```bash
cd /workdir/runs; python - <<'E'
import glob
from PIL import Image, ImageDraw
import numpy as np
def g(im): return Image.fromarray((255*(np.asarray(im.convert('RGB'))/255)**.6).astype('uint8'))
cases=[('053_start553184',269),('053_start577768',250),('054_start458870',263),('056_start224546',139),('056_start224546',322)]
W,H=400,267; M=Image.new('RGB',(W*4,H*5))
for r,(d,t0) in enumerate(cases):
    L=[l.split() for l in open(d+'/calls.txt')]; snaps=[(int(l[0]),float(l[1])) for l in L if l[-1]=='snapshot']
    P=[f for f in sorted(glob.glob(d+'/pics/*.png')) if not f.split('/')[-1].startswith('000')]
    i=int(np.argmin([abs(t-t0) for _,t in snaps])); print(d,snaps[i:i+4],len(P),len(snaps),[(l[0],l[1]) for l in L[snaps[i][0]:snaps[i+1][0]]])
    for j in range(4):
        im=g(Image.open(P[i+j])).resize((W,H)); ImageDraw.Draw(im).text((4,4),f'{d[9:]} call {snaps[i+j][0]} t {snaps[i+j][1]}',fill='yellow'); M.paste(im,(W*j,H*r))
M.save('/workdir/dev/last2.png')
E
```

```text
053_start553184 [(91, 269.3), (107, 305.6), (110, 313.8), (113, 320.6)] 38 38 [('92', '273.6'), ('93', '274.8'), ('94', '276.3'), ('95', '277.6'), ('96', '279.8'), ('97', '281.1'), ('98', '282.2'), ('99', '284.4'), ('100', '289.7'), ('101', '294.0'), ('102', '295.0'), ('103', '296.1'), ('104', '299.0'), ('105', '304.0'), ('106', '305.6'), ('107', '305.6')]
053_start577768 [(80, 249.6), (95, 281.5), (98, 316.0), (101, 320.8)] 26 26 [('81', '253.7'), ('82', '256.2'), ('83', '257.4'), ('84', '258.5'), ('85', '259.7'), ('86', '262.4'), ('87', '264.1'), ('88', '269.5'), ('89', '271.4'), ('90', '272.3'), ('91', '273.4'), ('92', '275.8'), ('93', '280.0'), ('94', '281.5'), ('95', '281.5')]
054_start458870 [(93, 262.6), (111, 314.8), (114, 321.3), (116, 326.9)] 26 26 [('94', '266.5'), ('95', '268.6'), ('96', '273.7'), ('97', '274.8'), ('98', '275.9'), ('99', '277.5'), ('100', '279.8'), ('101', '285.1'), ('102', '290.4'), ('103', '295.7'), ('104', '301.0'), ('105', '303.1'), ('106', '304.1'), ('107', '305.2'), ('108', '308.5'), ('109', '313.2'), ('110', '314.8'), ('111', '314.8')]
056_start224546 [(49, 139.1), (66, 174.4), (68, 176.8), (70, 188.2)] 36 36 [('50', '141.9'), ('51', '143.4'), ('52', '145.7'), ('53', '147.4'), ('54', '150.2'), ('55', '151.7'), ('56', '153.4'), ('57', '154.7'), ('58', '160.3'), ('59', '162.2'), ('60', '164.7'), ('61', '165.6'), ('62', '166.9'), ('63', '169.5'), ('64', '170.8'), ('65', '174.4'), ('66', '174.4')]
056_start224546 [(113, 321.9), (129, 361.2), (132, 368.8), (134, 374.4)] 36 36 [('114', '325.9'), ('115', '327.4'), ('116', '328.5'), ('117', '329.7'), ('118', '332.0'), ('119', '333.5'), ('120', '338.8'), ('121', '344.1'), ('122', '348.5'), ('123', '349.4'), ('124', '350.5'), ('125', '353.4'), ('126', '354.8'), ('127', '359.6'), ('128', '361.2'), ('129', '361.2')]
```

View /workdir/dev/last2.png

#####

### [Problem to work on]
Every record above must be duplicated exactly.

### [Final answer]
```bash
cd /workdir/runs; python - <<'E'
import glob
from PIL import Image, ImageDraw
import numpy as np
def g(im): return Image.fromarray((255*(np.asarray(im.convert('RGB'))/255)**.6).astype('uint8'))
cases=[('053_start553184',269),('053_start577768',250),('054_start458870',263),('056_start224546',139),('056_start224546',322)]
W,H=400,267; M=Image.new('RGB',(W*4,H*5))
for r,(d,t0) in enumerate(cases):
    L=[l.split() for l in open(d+'/calls.txt')]; snaps=[(int(l[0]),float(l[1])) for l in L if l[-1]=='snapshot']
    P=[f for f in sorted(glob.glob(d+'/pics/*.png')) if not f.split('/')[-1].startswith('000')]
    i=int(np.argmin([abs(t-t0) for _,t in snaps])); print(d,snaps[i:i+4],len(P),len(snaps),[(l[0],l[1]) for l in L[snaps[i][0]:snaps[i+1][0]]])
    for j in range(4):
        im=g(Image.open(P[i+j])).resize((W,H)); ImageDraw.Draw(im).text((4,4),f'{d[9:]} call {snaps[i+j][0]} t {snaps[i+j][1]}',fill='yellow'); M.paste(im,(W*j,H*r))
M.save('/workdir/dev/last2.png')
E
```

```text
053_start553184 [(91, 269.3), (107, 305.6), (110, 313.8), (113, 320.6)] 38 38 [('92', '273.6'), ('93', '274.8'), ('94', '276.3'), ('95', '277.6'), ('96', '279.8'), ('97', '281.1'), ('98', '282.2'), ('99', '284.4'), ('100', '289.7'), ('101', '294.0'), ('102', '295.0'), ('103', '296.1'), ('104', '299.0'), ('105', '304.0'), ('106', '305.6'), ('107', '305.6')]
053_start577768 [(80, 249.6), (95, 281.5), (98, 316.0), (101, 320.8)] 26 26 [('81', '253.7'), ('82', '256.2'), ('83', '257.4'), ('84', '258.5'), ('85', '259.7'), ('86', '262.4'), ('87', '264.1'), ('88', '269.5'), ('89', '271.4'), ('90', '272.3'), ('91', '273.4'), ('92', '275.8'), ('93', '280.0'), ('94', '281.5'), ('95', '281.5')]
054_start458870 [(93, 262.6), (111, 314.8), (114, 321.3), (116, 326.9)] 26 26 [('94', '266.5'), ('95', '268.6'), ('96', '273.7'), ('97', '274.8'), ('98', '275.9'), ('99', '277.5'), ('100', '279.8'), ('101', '285.1'), ('102', '290.4'), ('103', '295.7'), ('104', '301.0'), ('105', '303.1'), ('106', '304.1'), ('107', '305.2'), ('108', '308.5'), ('109', '313.2'), ('110', '314.8'), ('111', '314.8')]
056_start224546 [(49, 139.1), (66, 174.4), (68, 176.8), (70, 188.2)] 36 36 [('50', '141.9'), ('51', '143.4'), ('52', '145.7'), ('53', '147.4'), ('54', '150.2'), ('55', '151.7'), ('56', '153.4'), ('57', '154.7'), ('58', '160.3'), ('59', '162.2'), ('60', '164.7'), ('61', '165.6'), ('62', '166.9'), ('63', '169.5'), ('64', '170.8'), ('65', '174.4'), ('66', '174.4')]
056_start224546 [(113, 321.9), (129, 361.2), (132, 368.8), (134, 374.4)] 36 36 [('114', '325.9'), ('115', '327.4'), ('116', '328.5'), ('117', '329.7'), ('118', '332.0'), ('119', '333.5'), ('120', '338.8'), ('121', '344.1'), ('122', '348.5'), ('123', '349.4'), ('124', '350.5'), ('125', '353.4'), ('126', '354.8'), ('127', '359.6'), ('128', '361.2'), ('129', '361.2')]
```

View /workdir/dev/last2.png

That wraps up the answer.